“Não abrirei mão da responsabilidade fiscal. Entre as muitas lições de vida que recebi de minha mãe, dona Lindu, aprendi a não gastar mais do que ganho”, disse o presidente Lula em pronunciamento feito ontem à noite por rádio e TV.
Vista isoladamente, a frase pode ser interpretada como um compromisso com a gestão responsável. Aos menos avisados, demonstraria a disposição de evitar o agravamento da situação fiscal. Ocorre que isso exigiria apoio irrestrito à geração de superávits primários e, assim, a garantia de que o país não enfrentaria uma trajetória explosiva na relação dívida/PIB. Estaríamos salvos de uma crise fiscal e de suas graves consequências.
Não é bem assim. Lula gasta mais do que arrecada desde o primeiro mandato. A situação piorou no seu terceiro período à frente do governo. No acumulado em doze meses até maio deste ano, o déficit nominal atingiu mais de 1 trilhão de reais, equivalentes a 9,6% do PIB, cifra que tem subido sistematicamente desde a posse do atual mandato.
Se fosse realmente fiel aos cânones da responsabilidade fiscal, Lula teria apoiado as opiniões dos seus ministros Fernando Haddad (Fazenda) e Simone Tebet (Planejamento), que chamaram a atenção para o crescimento dos gastos previdenciários, cuja expansão se acelerou depois que o governo restabeleceu os aumentos reais do salário-mínimo, que reajustam cerca de dois terços dos benefícios previdenciários.
Ao lado da presidente do PT, Gleisi Hoffmann, Lula desautorizou iniciativas para desvincular o salário mínimo dos rendimentos de aposentados e pensionistas. Cálculos do próprio governo mostram a irresponsabilidade dessa vinculação. Estima-se que, em dez anos, a política acarretará gastos adicionais de 1,3 trilhão de reais, superando as economias obtidas com a reforma da Previdência de 2019 (800 bilhões de reais).
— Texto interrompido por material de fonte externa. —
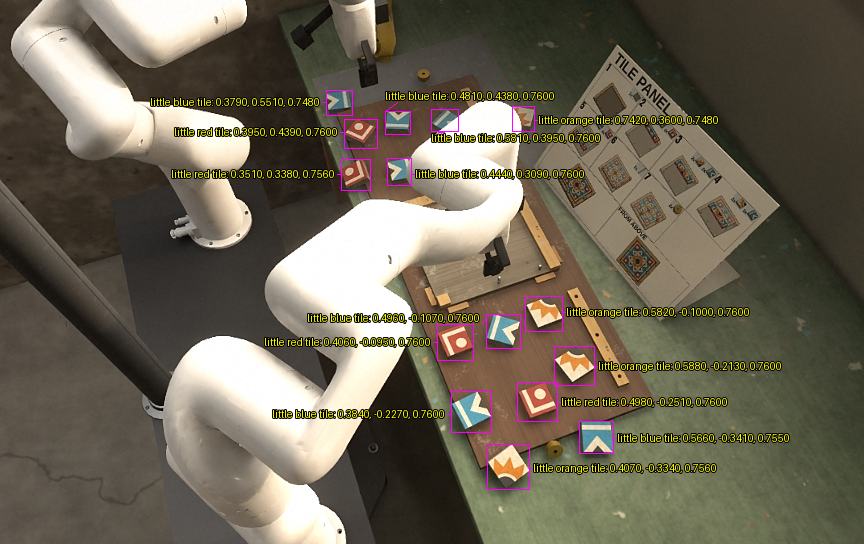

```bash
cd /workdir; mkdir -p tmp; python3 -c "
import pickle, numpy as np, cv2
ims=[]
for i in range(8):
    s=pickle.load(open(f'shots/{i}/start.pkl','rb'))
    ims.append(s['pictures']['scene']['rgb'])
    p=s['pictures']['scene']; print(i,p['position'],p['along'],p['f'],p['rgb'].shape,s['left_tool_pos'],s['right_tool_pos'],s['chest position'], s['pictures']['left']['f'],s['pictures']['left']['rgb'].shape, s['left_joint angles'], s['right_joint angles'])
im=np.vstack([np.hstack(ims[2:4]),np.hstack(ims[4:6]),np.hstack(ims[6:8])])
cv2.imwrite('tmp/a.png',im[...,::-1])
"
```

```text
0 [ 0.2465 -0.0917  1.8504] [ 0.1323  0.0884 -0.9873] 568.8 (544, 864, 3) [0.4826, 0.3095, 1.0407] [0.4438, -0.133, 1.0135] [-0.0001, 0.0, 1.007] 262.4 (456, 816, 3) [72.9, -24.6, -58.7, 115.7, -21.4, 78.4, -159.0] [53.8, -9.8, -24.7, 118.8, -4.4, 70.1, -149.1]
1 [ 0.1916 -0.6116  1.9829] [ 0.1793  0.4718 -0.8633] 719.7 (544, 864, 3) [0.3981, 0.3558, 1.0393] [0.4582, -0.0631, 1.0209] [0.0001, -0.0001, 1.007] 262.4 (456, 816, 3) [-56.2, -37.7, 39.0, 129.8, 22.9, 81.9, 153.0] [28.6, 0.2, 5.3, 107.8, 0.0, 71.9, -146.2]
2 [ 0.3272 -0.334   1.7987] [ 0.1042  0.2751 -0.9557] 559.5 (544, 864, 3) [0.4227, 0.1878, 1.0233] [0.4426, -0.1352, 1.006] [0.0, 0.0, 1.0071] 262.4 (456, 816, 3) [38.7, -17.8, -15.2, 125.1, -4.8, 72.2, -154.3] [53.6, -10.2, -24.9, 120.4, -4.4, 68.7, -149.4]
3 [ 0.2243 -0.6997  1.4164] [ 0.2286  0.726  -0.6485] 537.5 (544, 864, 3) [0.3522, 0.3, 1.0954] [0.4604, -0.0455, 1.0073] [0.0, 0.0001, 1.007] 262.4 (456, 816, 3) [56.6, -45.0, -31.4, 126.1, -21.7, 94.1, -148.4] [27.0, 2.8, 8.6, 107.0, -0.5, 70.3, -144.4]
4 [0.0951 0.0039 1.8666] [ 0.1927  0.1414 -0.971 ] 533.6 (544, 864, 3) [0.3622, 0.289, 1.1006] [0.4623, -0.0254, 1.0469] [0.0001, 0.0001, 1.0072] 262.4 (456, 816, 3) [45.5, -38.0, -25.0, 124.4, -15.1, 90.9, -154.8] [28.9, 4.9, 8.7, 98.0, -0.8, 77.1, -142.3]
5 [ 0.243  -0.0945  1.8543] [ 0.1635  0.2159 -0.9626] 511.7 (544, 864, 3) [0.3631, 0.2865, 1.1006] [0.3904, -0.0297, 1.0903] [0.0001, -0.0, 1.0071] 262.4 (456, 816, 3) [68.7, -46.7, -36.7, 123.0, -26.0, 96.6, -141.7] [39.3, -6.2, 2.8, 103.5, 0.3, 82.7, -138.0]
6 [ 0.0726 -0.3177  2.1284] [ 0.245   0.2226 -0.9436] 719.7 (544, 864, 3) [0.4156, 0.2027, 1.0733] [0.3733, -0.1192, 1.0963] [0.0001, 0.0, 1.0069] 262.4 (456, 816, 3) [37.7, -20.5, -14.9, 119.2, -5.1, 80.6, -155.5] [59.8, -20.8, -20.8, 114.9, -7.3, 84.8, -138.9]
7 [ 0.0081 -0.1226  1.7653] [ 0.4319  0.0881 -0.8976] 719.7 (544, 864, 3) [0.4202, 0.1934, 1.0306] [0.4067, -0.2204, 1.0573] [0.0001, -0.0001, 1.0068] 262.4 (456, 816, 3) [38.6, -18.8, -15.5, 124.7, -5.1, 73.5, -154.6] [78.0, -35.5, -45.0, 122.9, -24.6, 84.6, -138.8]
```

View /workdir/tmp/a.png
Mais de uma vez, o presidente declarou que não admitirá cortes nos investimentos do Programa de Aceleração do Crescimento (PAC), o que aumenta a rigidez orçamentária e dificulta a obtenção de superávits primários. Além disso, tem descartado sistematicamente qualquer ideia de eliminar a vinculação de receitas a despesas de educação e cultura, o que é absolutamente necessário.
Responsabilidade fiscal não é uma mera questão retórica. Não basta uma frase como a que ele pronunciou ontem. Dificilmente a opinião pública e o mercado financeiro aceitarão, pelo valor de face, declarações públicas de que Lula está comprometido com a boa gestão fiscal. Ele pode aceitar, aqui e ali, propostas da área econômica para efetuar cortes de despesas, animando os mercados. É preciso saber, todavia, se há disposição de adotar medidas duras em momentos difíceis, como acontecerá se a crise fiscal piorar, o que é provável. Tal situação exigirá ações corajosas que contrariarão a visão de mundo de Lula e do PT, segundo a qual a despesa é o principal fator de geração de crescimento da economia. Gasto é vida. Esse será o grande teste. A ver.